What makes what I do worse than having no calendar at all? I’m unpredictable. See, if a person either always uses a calendar or always doesn’t, you can at least depend on one or the other. But being inconsistent doesn’t just make it twice as bad. It makes it about 100 times as bad.
I cannot tell you how many times a week I will ask Jessica when something starts and she’ll respond with, “check the calendar.” I know that this is her way to nudge me to use it as a tool for organization; to make our lives easier. And sometimes I do it and sometimes I don’t. This makes it a non-tool. An unreliable device full of misinformation.
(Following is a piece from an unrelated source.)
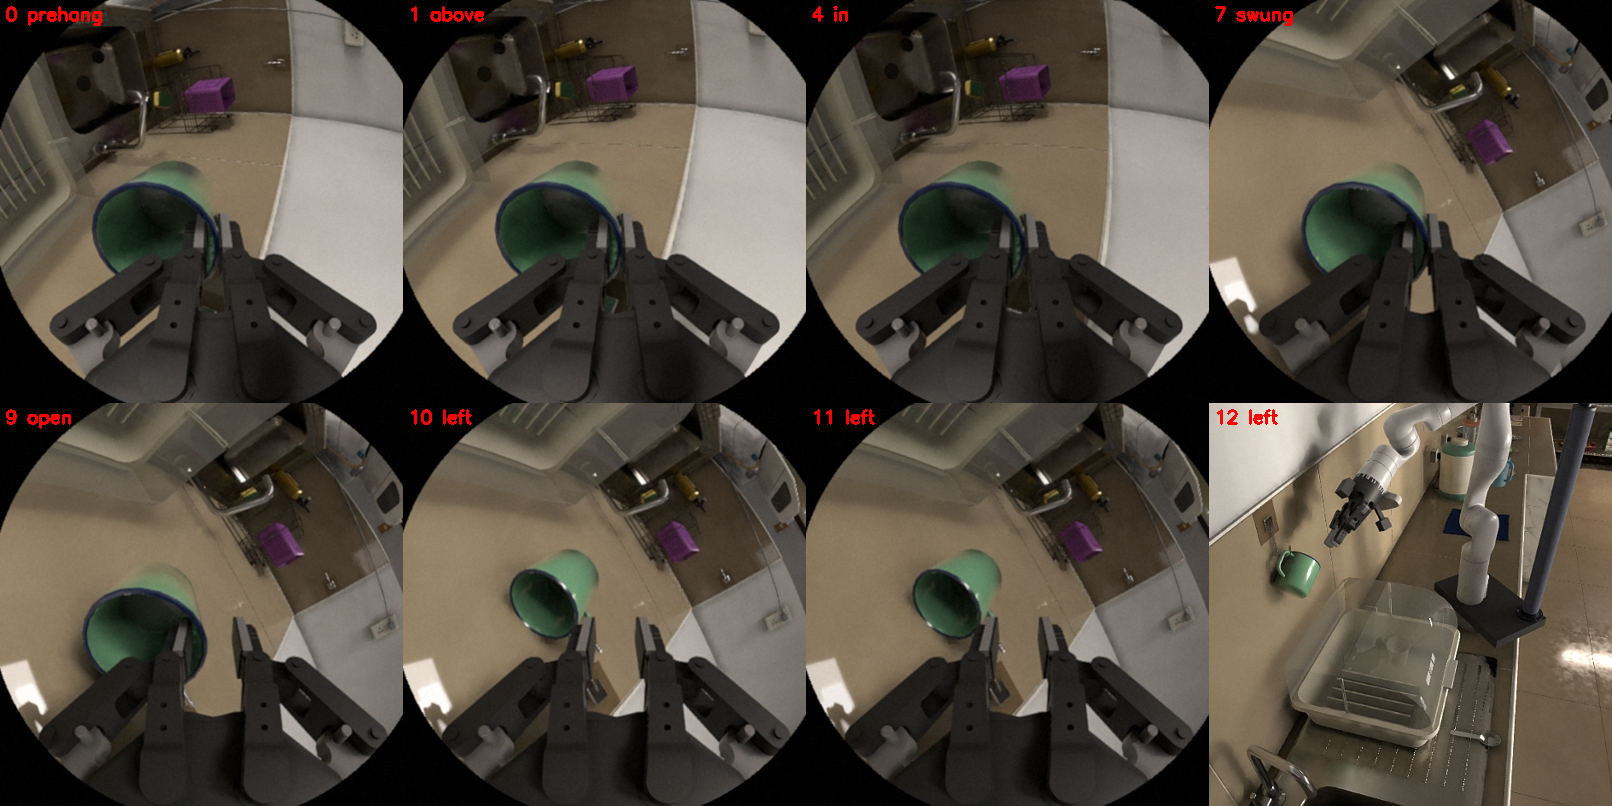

Case in point: This week is going to be particularly hectic for us. Tomorrow we have the Guardian Ad Litem (I think that’s a fancy term for “Social Worker” but I’m not sure) visiting at 3:00. I have to leave to pick the kids up from school at 3:15. At 4:30, Brenna has taekwondo and at 6:00 I have to be in Chicago to do a presentation. Then, on Friday, I leave for Toronto.
I messed up.
I was a really good boy and put the Chicago presentation on the schedule, but I put it on its original day, which was Wednesday. I just checked and saw that it was tomorrow instead. Thinking that THEY got it wrong, I went back and looked at my chat history and saw that not only did I agree to the change in date but my response was (and I quote here), “that’s even better!”
I’m an idiot.
At the time I said that, it WAS even better. And even now, it would have worked out better EXCEPT for the fact that I know that if Jessica had seen that I was to be doing a presentation on Tuesday night, she would have scheduled the social worker for another night. All because *I* failed to update the calendar with the new date.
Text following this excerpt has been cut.